Первые пять стихов — о несбывшемся. Следующие десять — о войне, в которой он не воевал, но потерял отца. Потом — о первой любви и о том, как женщина сказала ему: «Ты бесталанный, ты не поэт». И он поверил. И двадцать лет не писал вообще. А потом врачи сказали «рак» — и слова хлынули.
Она закончила читать под утро. В библиотеке было темно и холодно. Светила только настольная лампа. Маргарита Семеновна плакала — не всхлипывая, тихо, как умеют плакать одинокие женщины после шестидесяти. Она плакала не потому, что ей было жалко Камнева. А потому что поняла: эти стихи никогда никто не прочитает. Она сама — единственная. Потому что современной литературе не нужен больной бывший инженер из хрущёвки, который писал о смерти и одиночестве. Нужны молодые, дерзкие, с грантами и пиарщиками.
Она взяла папку, положила туда тетрадь, отнесла в самый дальний стеллаж, за картотеку, где хранились забытые диссертации семидесятых годов. И положила туда. Сверху — сухой гербарий из кленового листа. Никто не найдёт. Но она знала: может быть, через сорок лет, когда библиотеку будут закрывать за ненадобностью — снесут под офисный центр, — придут рабочие, увидят папку, откроют…
И один из них, молодой, с мозолями на ладонях, прочитает:
«Я не прошу меня жалеть.
Я прошу — запомнить».
И на секунду остановится, и посмотрит в окно на снег, и подумает о чём-то своём, очень личном, том, о чём никогда никому не расскажет. И тогда Георгий Ильич Камнев, которого нет уже два дня, снова станет живым. На одну минуту. На одно стихотворение.
Маргарита Семеновна заперла библиотеку, выключила свет. На прощание погладила бюст Пушкина по отбитому носу.
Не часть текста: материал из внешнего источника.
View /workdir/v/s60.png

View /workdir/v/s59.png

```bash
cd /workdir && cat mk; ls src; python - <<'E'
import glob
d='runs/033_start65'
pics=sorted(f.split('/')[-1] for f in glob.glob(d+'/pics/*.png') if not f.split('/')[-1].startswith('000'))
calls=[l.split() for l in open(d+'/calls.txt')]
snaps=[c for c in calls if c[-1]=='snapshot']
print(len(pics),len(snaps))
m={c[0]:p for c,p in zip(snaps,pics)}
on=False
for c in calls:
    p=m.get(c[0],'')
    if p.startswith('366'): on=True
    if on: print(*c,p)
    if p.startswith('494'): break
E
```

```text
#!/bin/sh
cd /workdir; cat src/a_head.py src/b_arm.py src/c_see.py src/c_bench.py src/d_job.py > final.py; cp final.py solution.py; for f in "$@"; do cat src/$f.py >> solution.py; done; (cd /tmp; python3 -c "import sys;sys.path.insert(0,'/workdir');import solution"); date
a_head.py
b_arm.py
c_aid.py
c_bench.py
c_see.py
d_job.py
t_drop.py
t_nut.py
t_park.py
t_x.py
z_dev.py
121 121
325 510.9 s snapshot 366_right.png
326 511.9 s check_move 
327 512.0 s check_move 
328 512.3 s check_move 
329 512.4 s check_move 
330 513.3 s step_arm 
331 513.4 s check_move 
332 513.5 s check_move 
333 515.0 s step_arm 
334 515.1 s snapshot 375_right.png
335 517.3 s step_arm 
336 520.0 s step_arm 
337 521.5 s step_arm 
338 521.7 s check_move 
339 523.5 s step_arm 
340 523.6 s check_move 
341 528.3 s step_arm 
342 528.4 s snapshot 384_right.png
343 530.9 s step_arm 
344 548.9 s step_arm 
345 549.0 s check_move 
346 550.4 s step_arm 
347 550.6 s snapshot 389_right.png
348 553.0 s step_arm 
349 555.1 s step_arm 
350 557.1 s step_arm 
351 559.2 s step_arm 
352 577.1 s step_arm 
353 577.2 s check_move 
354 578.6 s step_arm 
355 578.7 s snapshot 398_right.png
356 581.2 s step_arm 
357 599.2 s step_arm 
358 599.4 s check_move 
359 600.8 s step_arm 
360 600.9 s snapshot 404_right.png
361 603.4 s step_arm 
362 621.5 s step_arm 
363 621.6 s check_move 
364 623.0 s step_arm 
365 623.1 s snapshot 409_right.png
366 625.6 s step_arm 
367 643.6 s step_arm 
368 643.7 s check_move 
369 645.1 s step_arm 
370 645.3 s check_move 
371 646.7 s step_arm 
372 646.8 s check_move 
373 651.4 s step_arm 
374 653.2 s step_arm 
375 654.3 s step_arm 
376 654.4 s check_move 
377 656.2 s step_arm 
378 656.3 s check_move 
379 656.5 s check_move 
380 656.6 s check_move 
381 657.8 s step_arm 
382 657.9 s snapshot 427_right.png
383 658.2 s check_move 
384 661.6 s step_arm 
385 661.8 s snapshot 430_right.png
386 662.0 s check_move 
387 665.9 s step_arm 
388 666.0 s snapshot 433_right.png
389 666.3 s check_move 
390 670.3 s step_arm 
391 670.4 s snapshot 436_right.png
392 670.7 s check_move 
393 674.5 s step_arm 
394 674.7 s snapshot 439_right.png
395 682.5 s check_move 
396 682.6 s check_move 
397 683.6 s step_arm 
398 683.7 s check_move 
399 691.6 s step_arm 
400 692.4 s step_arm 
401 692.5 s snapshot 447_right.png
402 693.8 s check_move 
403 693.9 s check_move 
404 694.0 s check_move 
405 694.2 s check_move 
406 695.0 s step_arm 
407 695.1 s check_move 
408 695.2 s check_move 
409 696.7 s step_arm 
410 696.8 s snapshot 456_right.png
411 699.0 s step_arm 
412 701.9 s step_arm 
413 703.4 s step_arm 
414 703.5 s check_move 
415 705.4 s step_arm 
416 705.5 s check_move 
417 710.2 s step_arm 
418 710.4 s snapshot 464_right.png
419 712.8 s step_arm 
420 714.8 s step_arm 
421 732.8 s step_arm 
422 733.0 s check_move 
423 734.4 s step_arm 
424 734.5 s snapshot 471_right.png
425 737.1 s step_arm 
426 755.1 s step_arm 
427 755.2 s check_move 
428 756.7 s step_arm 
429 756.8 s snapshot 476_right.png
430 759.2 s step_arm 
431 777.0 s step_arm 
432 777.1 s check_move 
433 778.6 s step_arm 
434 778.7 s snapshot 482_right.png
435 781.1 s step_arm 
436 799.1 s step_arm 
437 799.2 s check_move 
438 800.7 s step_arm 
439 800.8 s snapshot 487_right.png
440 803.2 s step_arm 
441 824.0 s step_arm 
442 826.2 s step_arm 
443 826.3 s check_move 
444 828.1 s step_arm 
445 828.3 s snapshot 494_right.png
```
— Спи спокойно, — сказала она не ему, а кому-то другому. — Всё будет хорошо.
На улице рассветало. Снег перестал. И где-то между девятиэтажками, над трубой котельной, занималась красная, спокойная заря — такая, какой её описали бы в последнем, недописанном стихотворении Камнева. Если бы он успел.